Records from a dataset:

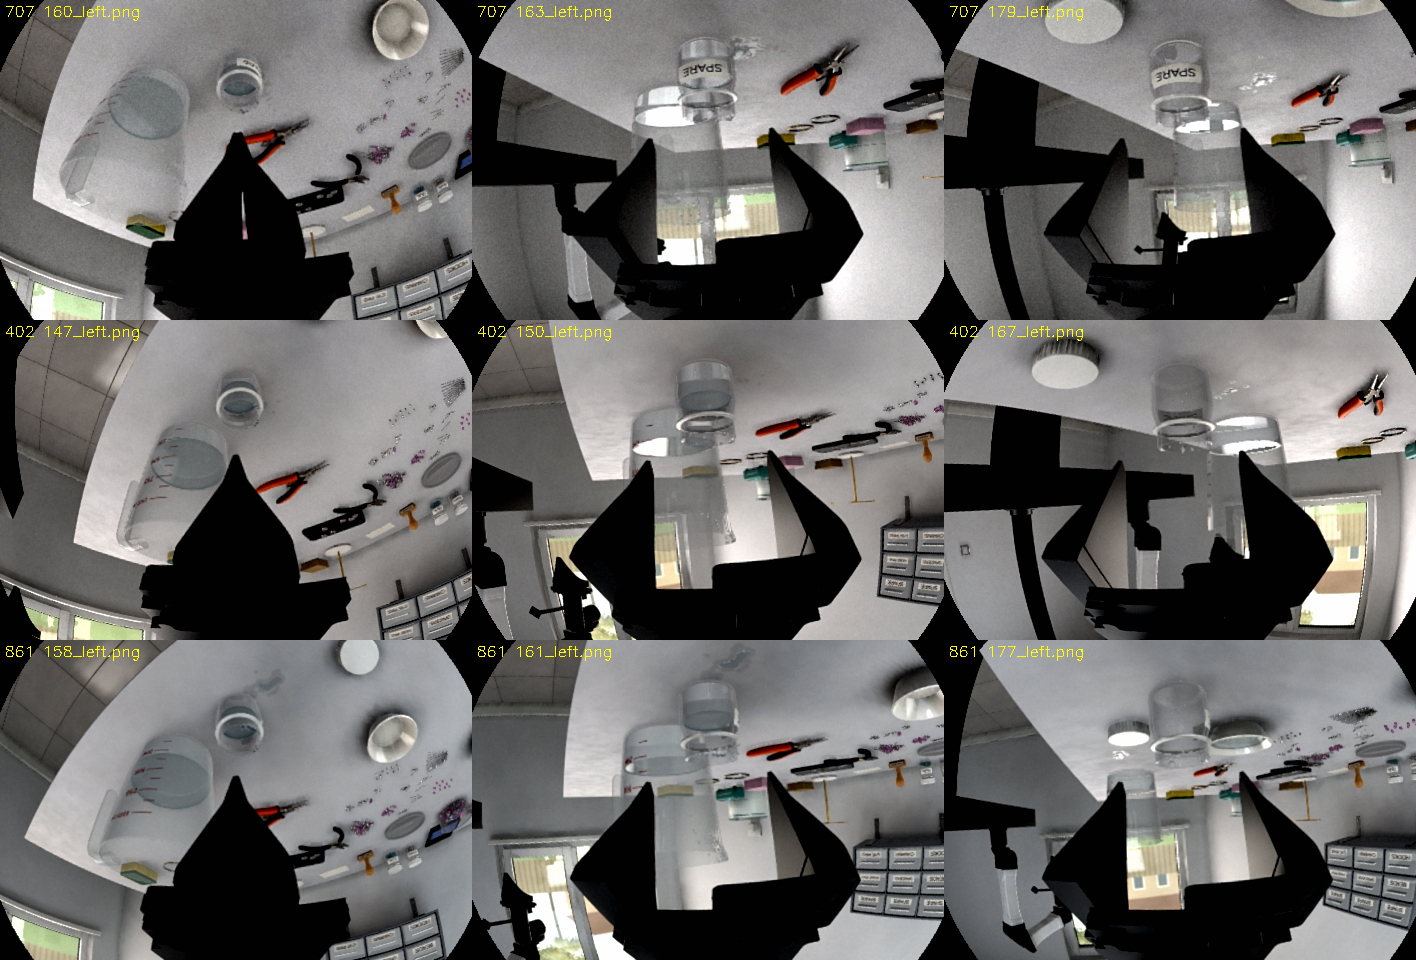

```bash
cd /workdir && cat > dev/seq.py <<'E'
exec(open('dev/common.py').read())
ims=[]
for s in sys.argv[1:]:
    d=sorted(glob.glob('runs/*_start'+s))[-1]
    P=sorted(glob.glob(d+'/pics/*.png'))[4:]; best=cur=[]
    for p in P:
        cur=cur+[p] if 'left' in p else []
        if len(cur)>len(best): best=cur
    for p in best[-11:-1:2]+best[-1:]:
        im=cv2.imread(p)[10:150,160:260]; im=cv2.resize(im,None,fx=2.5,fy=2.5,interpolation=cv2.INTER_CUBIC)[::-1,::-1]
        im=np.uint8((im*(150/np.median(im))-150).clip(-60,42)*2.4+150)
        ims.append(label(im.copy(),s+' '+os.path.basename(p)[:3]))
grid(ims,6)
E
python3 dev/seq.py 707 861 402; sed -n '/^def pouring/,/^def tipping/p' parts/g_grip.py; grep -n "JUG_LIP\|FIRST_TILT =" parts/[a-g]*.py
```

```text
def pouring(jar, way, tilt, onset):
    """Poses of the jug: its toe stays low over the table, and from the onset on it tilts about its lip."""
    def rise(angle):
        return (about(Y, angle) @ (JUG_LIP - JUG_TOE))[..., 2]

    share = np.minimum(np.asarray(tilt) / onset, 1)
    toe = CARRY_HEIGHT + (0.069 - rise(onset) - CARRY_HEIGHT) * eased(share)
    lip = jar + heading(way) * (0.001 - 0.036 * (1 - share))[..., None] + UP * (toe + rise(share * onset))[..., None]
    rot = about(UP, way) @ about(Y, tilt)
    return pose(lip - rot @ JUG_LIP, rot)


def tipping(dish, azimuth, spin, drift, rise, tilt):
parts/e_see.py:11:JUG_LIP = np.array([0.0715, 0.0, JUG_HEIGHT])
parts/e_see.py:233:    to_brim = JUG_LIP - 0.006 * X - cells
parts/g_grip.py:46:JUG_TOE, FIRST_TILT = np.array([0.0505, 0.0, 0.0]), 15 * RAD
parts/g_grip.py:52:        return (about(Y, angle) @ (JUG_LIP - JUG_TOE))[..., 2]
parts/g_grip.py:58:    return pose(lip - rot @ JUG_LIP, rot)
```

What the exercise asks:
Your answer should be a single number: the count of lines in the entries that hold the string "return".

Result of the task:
4